Personal information
- Citizenship: Azerbaijani
- Born: 24 December 1997 (age 28) Baku, Azerbaijan
- Education: Azerbaijan State Academy of Physical Education and Sport

Sport
- Country: Azerbaijan
- Sport: Paralympic judo
- Weight class: 57 kg
- Coached by: Rashad Mamedov^{[citation needed]}

Medal record
Paralympic Games
| Gold medal – first place | 2020 Tokyo | 57 kg |
Grand-Prix
| Gold medal – first place | 2019 Baku | 57 kg |
European Championships
| Silver medal – second place | 2019 Genova | 57 kg |
| Gold medal – first place | 2017 Walsall | 57 kg |
Islamic Solidarity Games
| Silver medal – second place | 2017 Baku | 57 kg |

= Sevda Valiyeva =

Azerbaijani Paralympic judoka

Sevda Valiyeva (Sevda Vəliyeva; born 24 December 1997) is an Azerbaijani Paralympic judoka. She won the gold medal in the women's 57 kg event at the 2020 Summer Paralympics held in Tokyo, Japan.
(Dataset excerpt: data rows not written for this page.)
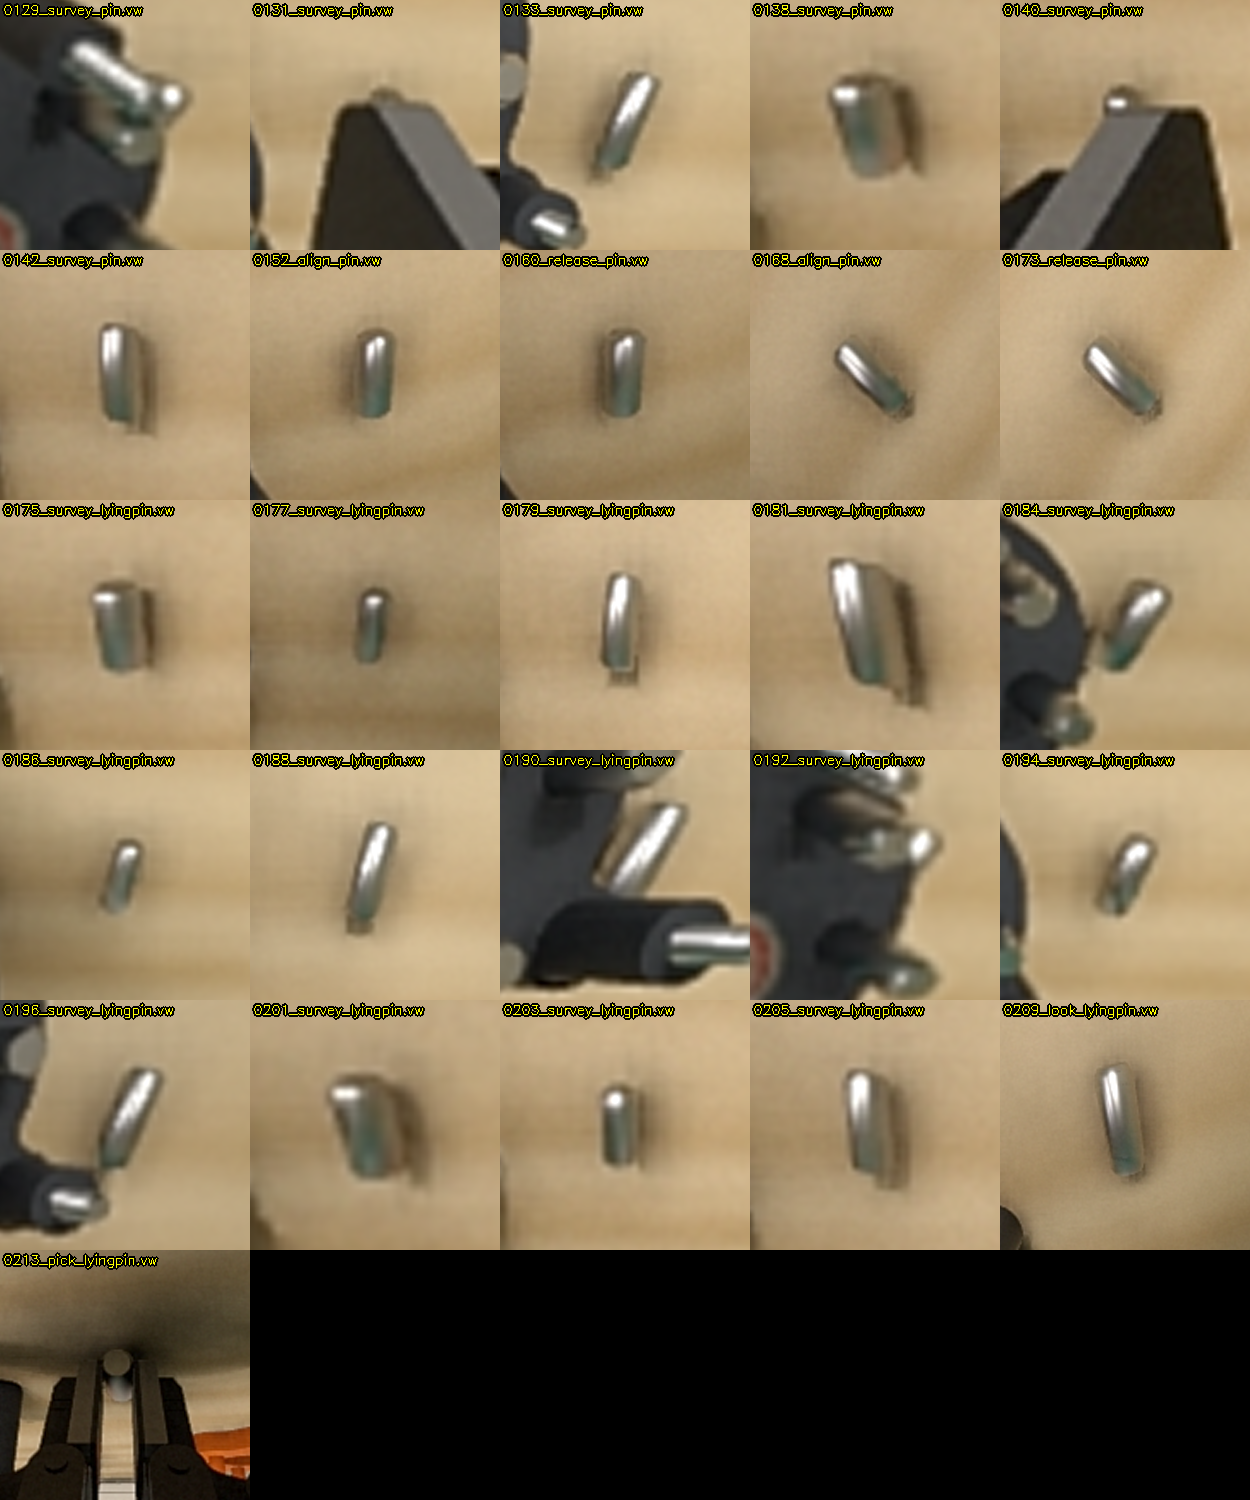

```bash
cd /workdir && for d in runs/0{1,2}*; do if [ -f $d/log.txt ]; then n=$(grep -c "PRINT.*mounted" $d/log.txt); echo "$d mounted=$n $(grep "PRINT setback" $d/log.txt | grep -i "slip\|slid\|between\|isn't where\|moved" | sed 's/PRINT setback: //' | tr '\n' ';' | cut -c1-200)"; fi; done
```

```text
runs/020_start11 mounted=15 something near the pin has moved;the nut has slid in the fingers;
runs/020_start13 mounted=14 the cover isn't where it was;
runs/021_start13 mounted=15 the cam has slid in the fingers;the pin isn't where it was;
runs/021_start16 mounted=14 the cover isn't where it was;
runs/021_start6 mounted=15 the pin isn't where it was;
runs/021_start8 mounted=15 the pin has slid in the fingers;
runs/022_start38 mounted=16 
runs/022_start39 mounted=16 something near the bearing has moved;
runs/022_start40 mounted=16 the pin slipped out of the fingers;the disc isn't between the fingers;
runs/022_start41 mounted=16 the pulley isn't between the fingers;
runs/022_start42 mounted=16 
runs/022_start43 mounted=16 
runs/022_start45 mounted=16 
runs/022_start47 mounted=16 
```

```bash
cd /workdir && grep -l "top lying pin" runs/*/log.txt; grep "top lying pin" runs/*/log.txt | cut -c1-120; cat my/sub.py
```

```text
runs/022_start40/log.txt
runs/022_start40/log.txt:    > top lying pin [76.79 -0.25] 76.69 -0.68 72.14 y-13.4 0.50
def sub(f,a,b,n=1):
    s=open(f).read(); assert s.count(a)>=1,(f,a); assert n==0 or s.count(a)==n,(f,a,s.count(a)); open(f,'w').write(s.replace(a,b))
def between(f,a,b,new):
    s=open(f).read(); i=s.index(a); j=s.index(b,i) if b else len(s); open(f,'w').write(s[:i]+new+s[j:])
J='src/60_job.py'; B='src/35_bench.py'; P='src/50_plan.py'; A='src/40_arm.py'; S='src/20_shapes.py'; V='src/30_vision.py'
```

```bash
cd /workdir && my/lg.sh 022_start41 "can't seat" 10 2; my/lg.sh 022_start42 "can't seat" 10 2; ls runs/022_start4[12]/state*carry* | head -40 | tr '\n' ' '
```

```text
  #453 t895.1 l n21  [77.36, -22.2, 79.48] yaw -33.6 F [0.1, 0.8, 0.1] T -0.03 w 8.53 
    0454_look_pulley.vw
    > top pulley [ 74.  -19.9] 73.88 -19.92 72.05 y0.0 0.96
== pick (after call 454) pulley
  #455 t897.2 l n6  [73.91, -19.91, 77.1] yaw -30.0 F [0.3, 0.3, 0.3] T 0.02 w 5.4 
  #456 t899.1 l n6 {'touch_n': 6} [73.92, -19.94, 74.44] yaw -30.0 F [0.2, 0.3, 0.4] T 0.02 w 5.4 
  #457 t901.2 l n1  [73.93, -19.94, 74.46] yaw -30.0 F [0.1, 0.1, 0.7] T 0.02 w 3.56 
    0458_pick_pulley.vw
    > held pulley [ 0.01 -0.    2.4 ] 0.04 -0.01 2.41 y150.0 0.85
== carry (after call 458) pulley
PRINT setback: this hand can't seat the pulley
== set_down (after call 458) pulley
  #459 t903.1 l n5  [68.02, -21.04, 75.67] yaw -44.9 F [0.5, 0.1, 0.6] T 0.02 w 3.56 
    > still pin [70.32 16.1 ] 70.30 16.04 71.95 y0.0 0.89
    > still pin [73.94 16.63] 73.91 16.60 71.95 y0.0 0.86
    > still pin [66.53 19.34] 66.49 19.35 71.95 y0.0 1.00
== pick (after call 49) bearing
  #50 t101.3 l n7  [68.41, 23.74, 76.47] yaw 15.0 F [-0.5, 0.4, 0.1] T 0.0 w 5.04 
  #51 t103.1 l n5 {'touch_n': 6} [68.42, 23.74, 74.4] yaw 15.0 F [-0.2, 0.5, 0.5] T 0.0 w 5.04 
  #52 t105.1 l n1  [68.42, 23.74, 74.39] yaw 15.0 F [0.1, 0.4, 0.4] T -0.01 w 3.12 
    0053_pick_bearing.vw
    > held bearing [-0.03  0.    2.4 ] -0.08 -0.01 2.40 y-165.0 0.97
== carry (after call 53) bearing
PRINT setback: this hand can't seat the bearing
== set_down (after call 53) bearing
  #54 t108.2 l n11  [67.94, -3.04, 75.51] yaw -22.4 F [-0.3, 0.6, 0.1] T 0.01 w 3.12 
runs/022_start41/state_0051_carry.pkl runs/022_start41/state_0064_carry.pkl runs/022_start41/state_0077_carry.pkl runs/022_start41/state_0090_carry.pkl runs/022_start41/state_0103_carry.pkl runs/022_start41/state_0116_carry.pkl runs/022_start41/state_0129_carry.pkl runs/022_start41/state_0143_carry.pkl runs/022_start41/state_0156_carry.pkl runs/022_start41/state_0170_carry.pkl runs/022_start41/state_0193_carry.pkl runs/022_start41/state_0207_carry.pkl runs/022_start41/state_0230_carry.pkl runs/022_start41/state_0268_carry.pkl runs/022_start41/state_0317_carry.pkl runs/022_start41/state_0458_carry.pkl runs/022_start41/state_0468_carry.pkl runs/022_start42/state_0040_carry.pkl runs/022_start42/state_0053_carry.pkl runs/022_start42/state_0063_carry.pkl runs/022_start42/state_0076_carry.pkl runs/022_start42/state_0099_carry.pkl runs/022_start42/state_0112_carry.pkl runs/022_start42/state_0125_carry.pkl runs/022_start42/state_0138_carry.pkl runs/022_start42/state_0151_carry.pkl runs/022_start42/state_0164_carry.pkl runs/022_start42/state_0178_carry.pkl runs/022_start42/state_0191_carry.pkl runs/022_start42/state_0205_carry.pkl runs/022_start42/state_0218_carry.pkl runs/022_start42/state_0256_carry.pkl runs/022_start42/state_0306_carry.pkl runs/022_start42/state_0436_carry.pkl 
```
After becoming an Paralympic champion at Tokyo in 2020, Sevda Valiyeva took time off to marry Rufat Hajili, head of the International Communication and Marketing Department of NPC Azerbaijan and vice president of the Azerbaijan Abilympic Federation, and give birth to their first child, Emilia.